Roundworms Melt Down Their Organs to Squirt Milk From Their Vulvas For Their Young

Although you wouldn't choose microscopic roundworms to be the nurturing type, here's an interesting fact: These commonly studied nematodes make a form of egg-milk from their vulvas.
A new study has shown that Caenorhabditis Elegans larvae that eat yolk milk grow faster than those who don't. This gives the next generation of worms, just as with mammals who give milk to their babies. It also helps them to be more fit to face new challenges.

It comes at a terrible cost to the mother.

Mother C. Elegans are hermaphrodites. This means they have both males and female reproductive organs. Although males are also possible, they are very rare in the wild.

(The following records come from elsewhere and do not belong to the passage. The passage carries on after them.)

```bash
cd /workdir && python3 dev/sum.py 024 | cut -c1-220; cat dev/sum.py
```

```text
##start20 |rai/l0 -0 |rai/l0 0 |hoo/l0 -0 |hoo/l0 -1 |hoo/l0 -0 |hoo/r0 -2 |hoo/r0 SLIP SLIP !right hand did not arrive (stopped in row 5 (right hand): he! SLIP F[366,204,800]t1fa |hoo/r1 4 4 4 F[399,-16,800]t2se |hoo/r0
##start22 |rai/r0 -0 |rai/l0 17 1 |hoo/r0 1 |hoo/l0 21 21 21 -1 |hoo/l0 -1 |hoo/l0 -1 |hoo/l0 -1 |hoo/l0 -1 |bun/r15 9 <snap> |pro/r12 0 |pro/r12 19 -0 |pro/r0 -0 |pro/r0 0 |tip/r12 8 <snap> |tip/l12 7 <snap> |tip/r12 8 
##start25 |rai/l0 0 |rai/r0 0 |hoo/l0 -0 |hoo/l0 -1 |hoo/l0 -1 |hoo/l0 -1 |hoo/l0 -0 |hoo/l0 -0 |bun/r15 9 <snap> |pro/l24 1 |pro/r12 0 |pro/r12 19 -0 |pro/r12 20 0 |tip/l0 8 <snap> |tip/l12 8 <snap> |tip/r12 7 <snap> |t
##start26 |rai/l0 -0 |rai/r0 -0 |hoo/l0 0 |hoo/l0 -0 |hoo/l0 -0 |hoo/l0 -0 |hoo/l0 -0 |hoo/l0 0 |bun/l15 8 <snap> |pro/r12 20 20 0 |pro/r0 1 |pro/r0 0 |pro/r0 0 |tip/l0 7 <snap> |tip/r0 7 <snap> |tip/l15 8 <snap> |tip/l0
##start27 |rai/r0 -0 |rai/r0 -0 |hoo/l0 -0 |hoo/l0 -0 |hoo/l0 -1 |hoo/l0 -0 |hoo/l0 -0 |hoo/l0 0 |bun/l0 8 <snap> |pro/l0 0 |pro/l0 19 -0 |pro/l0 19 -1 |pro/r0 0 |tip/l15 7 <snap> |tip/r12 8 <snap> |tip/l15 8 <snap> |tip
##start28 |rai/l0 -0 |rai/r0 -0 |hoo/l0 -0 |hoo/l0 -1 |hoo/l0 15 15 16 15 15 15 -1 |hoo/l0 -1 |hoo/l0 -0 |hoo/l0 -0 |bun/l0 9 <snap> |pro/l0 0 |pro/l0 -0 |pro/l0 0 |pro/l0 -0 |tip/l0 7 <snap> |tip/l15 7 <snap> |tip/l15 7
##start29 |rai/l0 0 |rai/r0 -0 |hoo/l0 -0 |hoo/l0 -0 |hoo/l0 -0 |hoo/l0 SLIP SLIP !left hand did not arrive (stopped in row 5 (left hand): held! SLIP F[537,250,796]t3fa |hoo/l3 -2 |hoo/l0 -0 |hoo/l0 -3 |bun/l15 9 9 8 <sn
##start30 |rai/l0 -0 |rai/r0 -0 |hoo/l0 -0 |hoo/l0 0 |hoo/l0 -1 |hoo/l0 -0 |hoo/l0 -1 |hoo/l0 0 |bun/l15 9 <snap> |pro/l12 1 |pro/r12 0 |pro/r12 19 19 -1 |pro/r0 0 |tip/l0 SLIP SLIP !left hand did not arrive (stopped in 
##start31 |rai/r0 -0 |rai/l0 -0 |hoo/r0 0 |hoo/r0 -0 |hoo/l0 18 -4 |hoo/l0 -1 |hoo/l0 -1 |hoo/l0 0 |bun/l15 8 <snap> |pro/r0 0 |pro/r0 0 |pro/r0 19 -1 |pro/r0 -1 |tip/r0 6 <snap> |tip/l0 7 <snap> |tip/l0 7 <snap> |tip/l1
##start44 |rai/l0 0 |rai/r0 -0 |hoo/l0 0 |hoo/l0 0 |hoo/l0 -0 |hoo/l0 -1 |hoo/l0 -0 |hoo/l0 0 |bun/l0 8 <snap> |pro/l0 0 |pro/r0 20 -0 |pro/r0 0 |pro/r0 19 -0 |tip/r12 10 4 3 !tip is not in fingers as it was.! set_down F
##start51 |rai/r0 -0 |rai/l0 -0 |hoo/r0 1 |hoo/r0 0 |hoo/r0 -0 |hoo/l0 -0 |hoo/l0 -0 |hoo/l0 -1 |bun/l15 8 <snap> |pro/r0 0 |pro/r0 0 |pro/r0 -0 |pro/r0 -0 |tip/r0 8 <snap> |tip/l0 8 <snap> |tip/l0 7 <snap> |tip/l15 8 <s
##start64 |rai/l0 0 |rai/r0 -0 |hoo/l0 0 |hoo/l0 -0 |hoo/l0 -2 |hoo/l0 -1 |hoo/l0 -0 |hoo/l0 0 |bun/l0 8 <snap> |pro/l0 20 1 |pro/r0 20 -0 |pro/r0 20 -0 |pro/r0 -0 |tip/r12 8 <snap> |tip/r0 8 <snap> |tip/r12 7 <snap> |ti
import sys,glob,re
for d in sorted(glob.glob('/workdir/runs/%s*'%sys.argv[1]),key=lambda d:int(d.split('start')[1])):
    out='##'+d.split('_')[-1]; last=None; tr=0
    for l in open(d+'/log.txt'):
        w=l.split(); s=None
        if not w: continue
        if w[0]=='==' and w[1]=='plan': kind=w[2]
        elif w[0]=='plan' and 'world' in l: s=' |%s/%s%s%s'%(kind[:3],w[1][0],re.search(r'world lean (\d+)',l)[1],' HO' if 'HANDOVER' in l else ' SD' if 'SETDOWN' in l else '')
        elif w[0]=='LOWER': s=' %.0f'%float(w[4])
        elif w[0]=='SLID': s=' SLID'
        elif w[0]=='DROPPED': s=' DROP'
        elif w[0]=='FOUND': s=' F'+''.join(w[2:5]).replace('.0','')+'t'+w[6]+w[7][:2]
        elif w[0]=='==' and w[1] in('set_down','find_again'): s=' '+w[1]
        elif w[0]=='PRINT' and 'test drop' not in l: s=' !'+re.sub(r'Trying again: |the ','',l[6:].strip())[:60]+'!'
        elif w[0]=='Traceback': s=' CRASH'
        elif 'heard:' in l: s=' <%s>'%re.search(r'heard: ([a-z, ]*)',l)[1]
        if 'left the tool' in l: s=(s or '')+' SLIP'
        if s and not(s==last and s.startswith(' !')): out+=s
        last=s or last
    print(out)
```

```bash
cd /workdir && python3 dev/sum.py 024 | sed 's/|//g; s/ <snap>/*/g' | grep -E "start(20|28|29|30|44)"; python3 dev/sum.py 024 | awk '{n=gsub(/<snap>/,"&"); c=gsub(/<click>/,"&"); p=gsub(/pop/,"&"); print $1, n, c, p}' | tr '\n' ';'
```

While they can fertilize their eggs by conceiving, mother worms are more likely to fertilize themselves. Their supply of self-sperm is very limited. Once they stop conceiving young, their bodies begin to produce the yolk milk.

These transparent, microscopic wriggle-beasts conceive more eggs than their body weight. They excrete the egg cells as either yolks or fully intact egg cells (oocytes). They make them by melting down their own organs, such as intestines, and repurposing them.

C. elegans pour yolk milk through their eyes. (UCL

Carina Kern, University College London bioscientist, says that "the worms are destroying their own bodies in the process to transfer nutrients to their offspring."

"And all those unfertilized egg are full of milk, so that they act like milk bottles to help milk transport to feed babyworms."

Although it may seem strange, C. elegans is not the only invertebrate that provides highly nutritious excretions to their young. Cockroaches and jumping spiders also do this. Many other animals, such as salmon and octopuses, also offer their young for sacrifice.

Kern and his colleagues showed that larvae that ate egg yolk grew faster than those that ate it, even though they were given E. coli again.

Their lifespans are cut by the insulin-like signaling pathway, a biochemical circuit that triggers conversion of organs to eggs within their mother. This pathway is actually one of many reasons C. elegans is so well studied. It is evolutionary and well preserved across many animals including humans.

Since the 1960s, scientists have used mini soil worms for research on memory, aging, and other strange things. Their research value is so high that they were the first multicellular animals to have their genome sequenced.

Kern and his colleagues believe that the time of the worms's production of yolk milk may coincide with the time when the colony begins to deplete its food. C. elegans can reproduce rapidly in the wild as they take over new territory and eat bacteria from their dirt homes. They build large colonies, which can experience massive booms and busts of population.

The likelihood of surviving a process known as kin selection is higher if the mother gives her offspring a head start when food supplies are scarce.

This self-sacrificing feat may also mean that exciting research about C. elegans genes which massively increase the lifespan of roundworms may not be possible because they prevent reproductive suicide.

However, this doesn't mean that we can't still learn a lot from them about aging. Researchers believe that many of the worm's aging mechanisms are similar to those in other animals. This gives them insight into many diseases we face.

This research was published in Nature Communications, with a review in Frontiers in Cell and Developmental Biology.